Parmi les nombreux exemples fournis par la littérature, nous pourrions nous tourner vers le célèbre passage du fiacre de Madame Bovary (Gustave Flaubert, 1857) dans lequel les personnages d’Emma et Léon s’installent. L’égrenage des noms de lieux (« On la vit à Saint-Pol, à Lescule, au mont Gargan, à la Rouge-Mare, et place du Gaillard-bois ; rue Maladrerie, rue Dinanderie, devant Saint-Romain, Saint-Vivien, Saint-Maclou, Saint Nicaise… ») favorise un chronométrage de la lecture, leur multiplication contribuant à confondre le regard du lecteur avec ceux de ces « bourgeois [qui] ouvraient de grands yeux ébahis devant cette chose si extraordinaire en province, une voiture à stores tendus et qui apparaissait ainsi continuellement, plus close qu’un tombeau et ballottée comme un navire8 ». La précipitation qui anime l’énumération de l’écrivain convoque un rythme, une vitesse, qui happe le lecteur, proposant une expérience de la lecture préparant au caractère hallucinatoire de la comparaison visuelle qui conclut ce passage (la transformation du fiacre en tombeau ou en navire9). Cette valeur hallucinatoire qui animerait l’écriture de Flaubert a bien été rappelée par qui remarque que « Dans l’ontologie immanentiste flaubertienne, il n’y a pas de solution de continuité entre le monde visible et le monde des idées, et les hallucinations artistiques ne sont donc pas coupées des perceptions réelles, dans la mesure où l’artiste doit se gorger de sensations avant de les sublimer dans une vision10 ».
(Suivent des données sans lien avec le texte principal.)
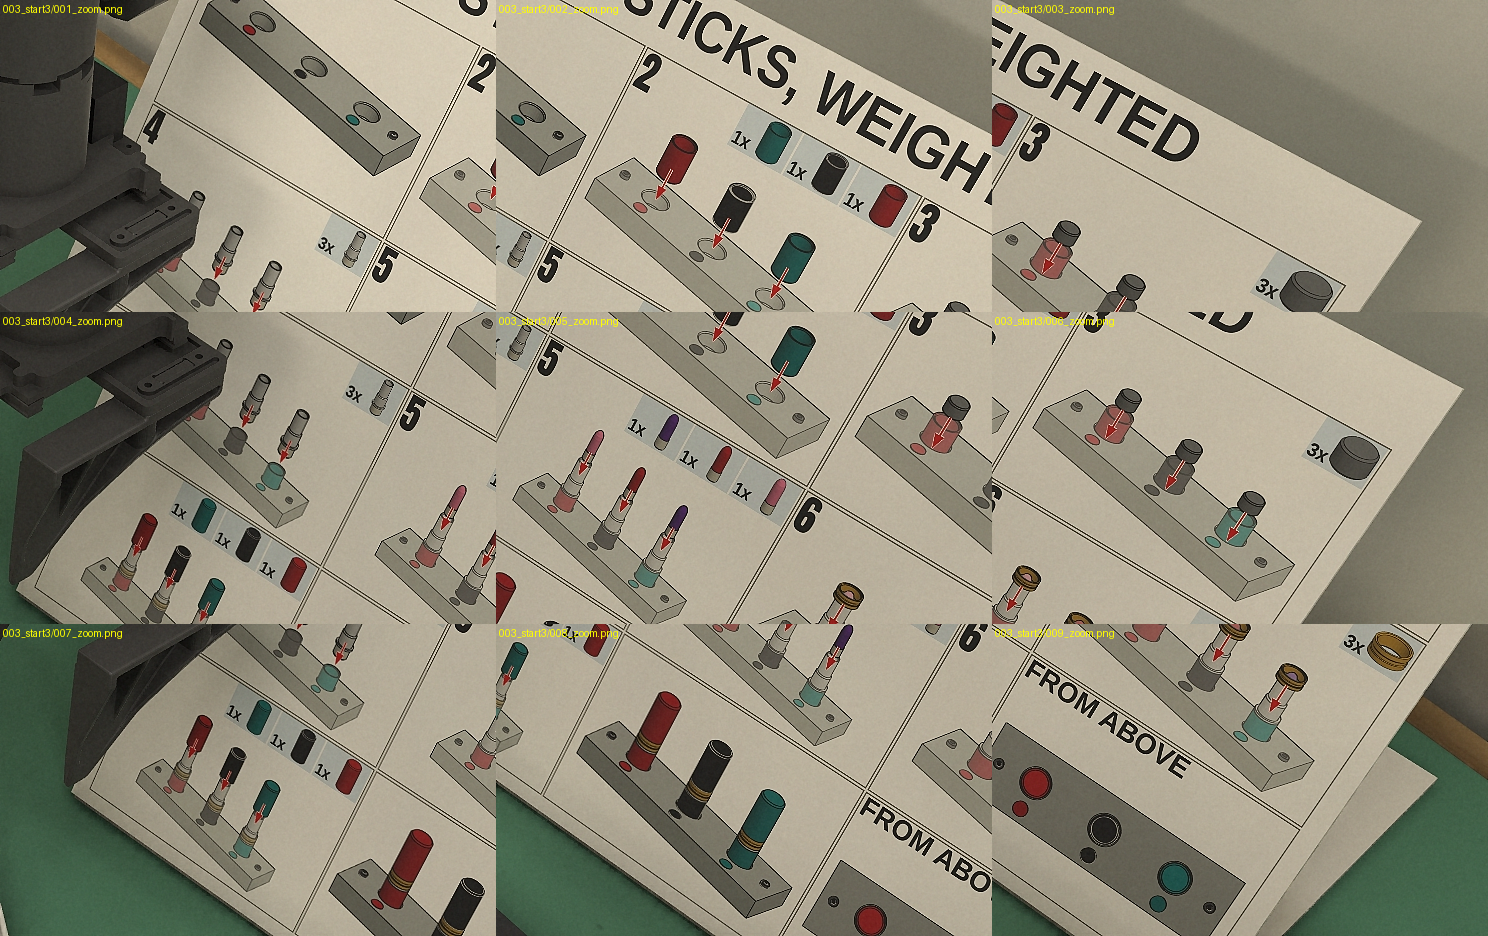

Dans le passage convoqué de Madame Bovary, cette vision accompagne très directement la mobilisation perceptive et émotionnelle que Sebbag impute à l’art cinématographique et musicale. Les effets de répétition et de rime (« rue Maladrerie, rue Dinanderie […], Saint-Romain, Saint-Vivien ») expriment une musicalité, tandis que le défilement des lieux participe à la construction d’une forme sérielle qui n’est pas sans rappeler l’enchaînement des photogrammes sur une bande de pellicule.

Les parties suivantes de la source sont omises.